Cuando Maldà describe el pesebre de los capuchinos de la Rambla (1788), también deja constancia de un hecho que apunta a un segundo salto: el que proyecta el pesebre hacia el ámbito doméstico. El barón revela que, a finales del siglo XVIII, los palacios urbanos de las familias oligárquicas barcelonesas, siguiendo la moda de las casas nobiliarias de las ostentosas y barrocas noblezas de Nápoles y Palermo, ya creaban pesebres, que exponían, exclusivamente, para sus círculos sociales. El barón de Maldà describe, por ejemplo, el belén privado del palacio de los Dalmases, en la calle de Montcada. Y las causas que lo explicarían —a pesar de que el barón no las menciona— podrían ser diversas, como la larga relación histórica entre Nápoles, Palermo y Barcelona, o la arraigada tradición franciscana en ambos lados del Mediterráneo occidental.

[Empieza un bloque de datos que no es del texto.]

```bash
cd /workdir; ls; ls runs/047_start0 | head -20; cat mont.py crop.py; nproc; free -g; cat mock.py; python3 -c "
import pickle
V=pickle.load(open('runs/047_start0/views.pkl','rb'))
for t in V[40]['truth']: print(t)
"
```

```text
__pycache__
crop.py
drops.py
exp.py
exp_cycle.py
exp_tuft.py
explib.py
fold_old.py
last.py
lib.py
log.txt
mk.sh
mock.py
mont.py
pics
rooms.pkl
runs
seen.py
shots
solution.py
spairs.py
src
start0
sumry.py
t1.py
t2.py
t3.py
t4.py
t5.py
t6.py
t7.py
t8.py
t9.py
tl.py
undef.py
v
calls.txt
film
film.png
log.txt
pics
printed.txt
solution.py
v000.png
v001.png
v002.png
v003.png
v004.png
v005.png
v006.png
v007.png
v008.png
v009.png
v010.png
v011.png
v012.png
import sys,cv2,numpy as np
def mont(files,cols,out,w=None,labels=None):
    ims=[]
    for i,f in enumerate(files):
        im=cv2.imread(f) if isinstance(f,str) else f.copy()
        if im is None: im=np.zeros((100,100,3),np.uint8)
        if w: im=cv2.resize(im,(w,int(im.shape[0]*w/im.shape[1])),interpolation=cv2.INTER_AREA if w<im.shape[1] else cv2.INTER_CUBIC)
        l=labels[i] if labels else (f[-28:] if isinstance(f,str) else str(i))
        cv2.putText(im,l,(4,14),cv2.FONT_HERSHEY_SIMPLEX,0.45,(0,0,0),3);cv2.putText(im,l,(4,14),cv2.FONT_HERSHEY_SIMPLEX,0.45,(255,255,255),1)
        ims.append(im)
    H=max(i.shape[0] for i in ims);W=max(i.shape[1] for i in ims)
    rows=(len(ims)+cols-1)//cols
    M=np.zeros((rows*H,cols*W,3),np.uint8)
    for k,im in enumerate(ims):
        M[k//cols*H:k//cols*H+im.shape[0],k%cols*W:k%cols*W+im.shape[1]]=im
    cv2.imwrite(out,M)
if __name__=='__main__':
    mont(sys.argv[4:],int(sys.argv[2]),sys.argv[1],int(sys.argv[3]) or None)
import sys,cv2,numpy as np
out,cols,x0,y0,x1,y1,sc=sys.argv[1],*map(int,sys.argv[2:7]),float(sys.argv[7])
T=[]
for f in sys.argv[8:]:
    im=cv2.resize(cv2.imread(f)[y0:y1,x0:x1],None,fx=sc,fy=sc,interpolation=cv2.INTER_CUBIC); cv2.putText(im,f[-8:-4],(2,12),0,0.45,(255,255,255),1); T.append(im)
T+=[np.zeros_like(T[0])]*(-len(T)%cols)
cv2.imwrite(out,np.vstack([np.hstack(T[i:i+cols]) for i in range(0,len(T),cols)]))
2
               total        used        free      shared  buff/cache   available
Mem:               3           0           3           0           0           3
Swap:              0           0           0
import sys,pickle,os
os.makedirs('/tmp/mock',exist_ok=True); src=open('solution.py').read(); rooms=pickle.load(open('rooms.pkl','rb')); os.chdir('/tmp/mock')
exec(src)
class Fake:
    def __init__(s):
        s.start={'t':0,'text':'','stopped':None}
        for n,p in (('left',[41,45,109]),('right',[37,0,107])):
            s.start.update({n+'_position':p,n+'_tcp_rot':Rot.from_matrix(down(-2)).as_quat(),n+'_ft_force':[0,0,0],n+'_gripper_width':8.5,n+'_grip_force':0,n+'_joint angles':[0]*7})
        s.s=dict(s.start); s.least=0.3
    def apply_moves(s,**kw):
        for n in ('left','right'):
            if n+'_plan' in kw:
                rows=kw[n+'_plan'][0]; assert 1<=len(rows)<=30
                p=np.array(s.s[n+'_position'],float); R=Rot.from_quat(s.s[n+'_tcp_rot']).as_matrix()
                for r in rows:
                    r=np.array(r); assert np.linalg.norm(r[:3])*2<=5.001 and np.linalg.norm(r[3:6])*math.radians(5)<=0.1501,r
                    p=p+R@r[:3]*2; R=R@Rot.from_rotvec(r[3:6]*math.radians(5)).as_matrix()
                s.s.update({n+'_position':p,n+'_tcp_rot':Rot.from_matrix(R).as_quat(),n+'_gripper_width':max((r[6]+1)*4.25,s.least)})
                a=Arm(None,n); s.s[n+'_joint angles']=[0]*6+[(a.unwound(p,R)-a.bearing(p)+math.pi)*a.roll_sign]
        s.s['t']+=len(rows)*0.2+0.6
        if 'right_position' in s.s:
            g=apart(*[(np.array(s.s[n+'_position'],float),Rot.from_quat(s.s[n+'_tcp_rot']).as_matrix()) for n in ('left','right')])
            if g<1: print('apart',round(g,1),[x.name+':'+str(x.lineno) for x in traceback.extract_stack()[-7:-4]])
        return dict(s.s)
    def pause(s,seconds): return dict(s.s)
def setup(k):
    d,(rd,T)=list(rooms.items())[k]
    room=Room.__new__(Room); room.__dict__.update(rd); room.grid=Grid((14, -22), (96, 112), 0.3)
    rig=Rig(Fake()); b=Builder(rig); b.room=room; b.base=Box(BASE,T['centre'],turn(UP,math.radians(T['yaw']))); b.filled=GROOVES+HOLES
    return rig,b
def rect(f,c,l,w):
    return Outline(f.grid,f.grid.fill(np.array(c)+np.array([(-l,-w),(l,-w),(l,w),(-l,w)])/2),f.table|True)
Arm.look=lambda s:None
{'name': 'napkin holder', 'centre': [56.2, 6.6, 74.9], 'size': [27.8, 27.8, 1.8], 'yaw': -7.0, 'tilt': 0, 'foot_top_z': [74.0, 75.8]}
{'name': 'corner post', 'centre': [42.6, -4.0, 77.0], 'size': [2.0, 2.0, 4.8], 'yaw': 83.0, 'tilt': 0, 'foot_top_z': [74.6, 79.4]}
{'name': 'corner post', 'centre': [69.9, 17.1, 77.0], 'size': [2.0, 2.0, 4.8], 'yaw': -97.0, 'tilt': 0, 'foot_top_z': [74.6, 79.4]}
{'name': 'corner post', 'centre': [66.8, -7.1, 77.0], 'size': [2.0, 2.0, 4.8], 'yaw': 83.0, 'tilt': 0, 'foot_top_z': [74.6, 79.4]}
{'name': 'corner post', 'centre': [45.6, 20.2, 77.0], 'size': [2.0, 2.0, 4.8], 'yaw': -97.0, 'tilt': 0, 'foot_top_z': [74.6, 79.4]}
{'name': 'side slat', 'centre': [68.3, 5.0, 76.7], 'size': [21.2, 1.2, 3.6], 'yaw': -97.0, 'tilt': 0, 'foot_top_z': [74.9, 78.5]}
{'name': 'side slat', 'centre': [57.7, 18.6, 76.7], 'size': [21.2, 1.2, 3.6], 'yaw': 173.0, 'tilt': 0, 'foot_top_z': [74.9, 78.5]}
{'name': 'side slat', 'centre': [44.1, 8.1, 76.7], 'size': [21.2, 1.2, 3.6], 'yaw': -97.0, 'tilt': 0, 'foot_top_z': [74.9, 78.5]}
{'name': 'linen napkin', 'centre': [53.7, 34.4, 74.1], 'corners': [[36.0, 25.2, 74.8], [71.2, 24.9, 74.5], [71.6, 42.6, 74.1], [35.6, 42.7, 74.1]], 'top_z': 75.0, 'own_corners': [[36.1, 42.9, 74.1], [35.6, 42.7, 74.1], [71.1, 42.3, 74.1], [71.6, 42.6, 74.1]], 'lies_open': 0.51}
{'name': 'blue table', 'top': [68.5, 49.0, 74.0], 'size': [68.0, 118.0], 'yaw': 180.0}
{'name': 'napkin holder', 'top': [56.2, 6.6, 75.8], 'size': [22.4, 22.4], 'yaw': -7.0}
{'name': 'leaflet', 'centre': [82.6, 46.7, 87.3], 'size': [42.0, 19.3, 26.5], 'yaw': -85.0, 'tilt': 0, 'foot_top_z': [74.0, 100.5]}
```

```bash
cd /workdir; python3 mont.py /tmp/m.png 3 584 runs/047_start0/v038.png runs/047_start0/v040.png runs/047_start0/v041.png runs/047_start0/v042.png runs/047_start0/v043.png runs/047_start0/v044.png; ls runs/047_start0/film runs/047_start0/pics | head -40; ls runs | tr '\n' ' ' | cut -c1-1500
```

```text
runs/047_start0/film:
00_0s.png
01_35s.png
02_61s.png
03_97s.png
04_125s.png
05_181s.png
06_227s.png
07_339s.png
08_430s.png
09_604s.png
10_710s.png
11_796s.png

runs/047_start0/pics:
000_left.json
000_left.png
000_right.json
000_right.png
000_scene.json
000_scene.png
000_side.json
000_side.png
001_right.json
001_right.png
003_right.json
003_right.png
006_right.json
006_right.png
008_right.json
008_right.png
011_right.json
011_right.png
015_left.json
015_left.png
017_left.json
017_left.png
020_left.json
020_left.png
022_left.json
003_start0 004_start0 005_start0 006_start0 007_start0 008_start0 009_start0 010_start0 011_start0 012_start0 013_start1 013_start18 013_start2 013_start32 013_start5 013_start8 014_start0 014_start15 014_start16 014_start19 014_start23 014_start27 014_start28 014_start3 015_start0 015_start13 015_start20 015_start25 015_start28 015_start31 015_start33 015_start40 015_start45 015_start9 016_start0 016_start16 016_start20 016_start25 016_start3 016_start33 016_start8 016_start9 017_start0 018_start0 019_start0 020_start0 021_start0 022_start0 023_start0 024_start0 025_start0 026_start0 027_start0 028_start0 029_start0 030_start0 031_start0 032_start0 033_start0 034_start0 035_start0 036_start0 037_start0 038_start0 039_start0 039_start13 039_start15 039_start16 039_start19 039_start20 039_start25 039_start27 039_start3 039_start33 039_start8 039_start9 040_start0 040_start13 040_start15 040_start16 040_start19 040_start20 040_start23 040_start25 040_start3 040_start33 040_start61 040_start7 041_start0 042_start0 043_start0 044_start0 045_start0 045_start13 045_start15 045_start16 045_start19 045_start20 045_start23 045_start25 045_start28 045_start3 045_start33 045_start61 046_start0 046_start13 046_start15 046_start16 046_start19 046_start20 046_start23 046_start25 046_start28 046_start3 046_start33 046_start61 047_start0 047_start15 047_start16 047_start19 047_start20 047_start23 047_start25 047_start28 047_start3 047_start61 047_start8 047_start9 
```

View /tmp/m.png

Plano del convento de los Capuchinos de la Rambla, en el momento de su derribo (1835). Fuente Universidad Autónoma de Barcelona
Plano del convento de los Capuchinos de la Rambla, en el momento de su derribo (1835) / Fuente: Universitat Autònoma de Barcelona

De los palacios de las oligarquías a las casas populares

Maldà ya no pudo ver y documentar el tercer y definitivo salto del pesebre. El barón murió en 1819 y, poco después —durante las décadas centrales del siglo XIX—, se produciría un fenómeno que expandiría el belén al conjunto de casas de la sociedad de la época: aparecen las figuritas de yeso, de talla pequeña y que se vendían en los puestos de artesanos de los mercados de Navidad del país (el de Santa Llúcia, en Barcelona, es uno de los primeros). Se desconoce si estas figuritas aparecen para satisfacer una demanda o si su aparición impulsa el fenómeno. Pero lo que sí se sabe es que esta innovación permitiría replicar a escala los "memorables" pesebres de los capuchinos de la Rambla o los de las casas de la oligarquía urbana, y reproducir —incluso con toda la riqueza de composición— el modelo en muchísimas casas humildes de la ciudad y del país.

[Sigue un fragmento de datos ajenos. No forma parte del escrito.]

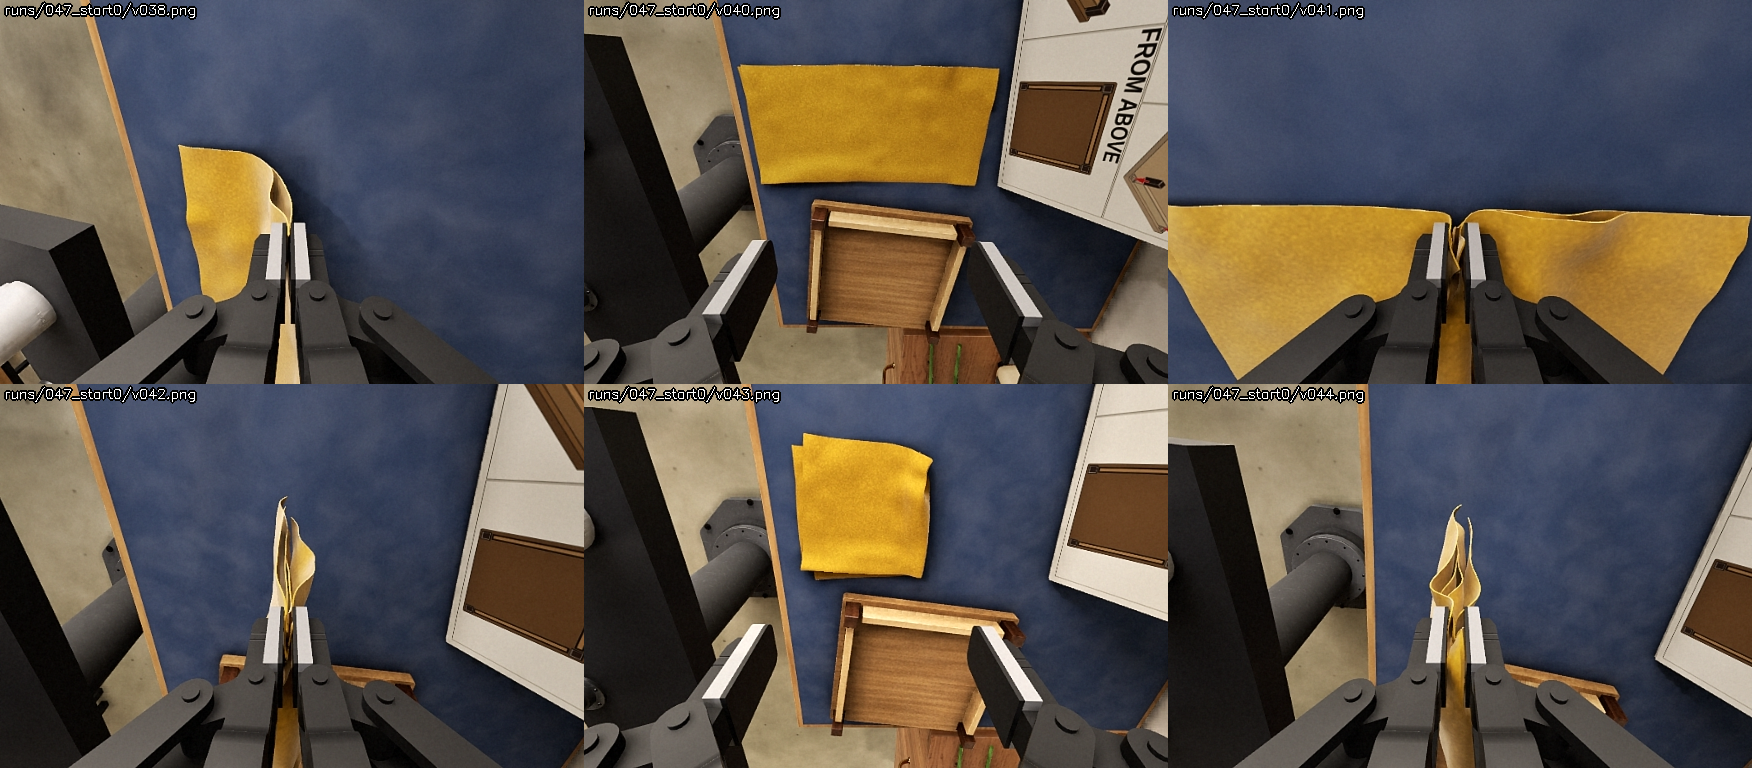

Representación del Convento de los Cordeliers de París, poco antes de su derribo (1734). Fuente Biblioteca Nacional de Francia
Representación del convento de los Cordeliers de París, poco antes de su derribo (1734) / Fuente: Biblioteca Nacional de Francia

El caganer

La figura del caganer es la más singular del belén catalán. Se ha debatido mucho en relación con su origen. Se la ha relacionado con una pretendida tradición escatológica de los catalanes (no olvidemos que los catalanes somos los creadores del prefijo "em cago en..." que anticipa la blasfemia, y que los castellanos incorporarían a su lenguaje). Pero, actualmente, la mayoría de los antropólogos consideran que, en realidad, es un testimonio de la religión ancestral de las sociedades antiguas de nuestro territorio, que trasciende la evangelización y se "cuela" en la escenografía cristiana que representa el nacimiento de Jesús. Según la investigación antropológica moderna, el caganer, con su acción, abona la tierra para un próximo ciclo natural, y simboliza el alimento que los hombres y las mujeres ofrecen a la Madre Tierra, la diosa de la vida y de la fertilidad.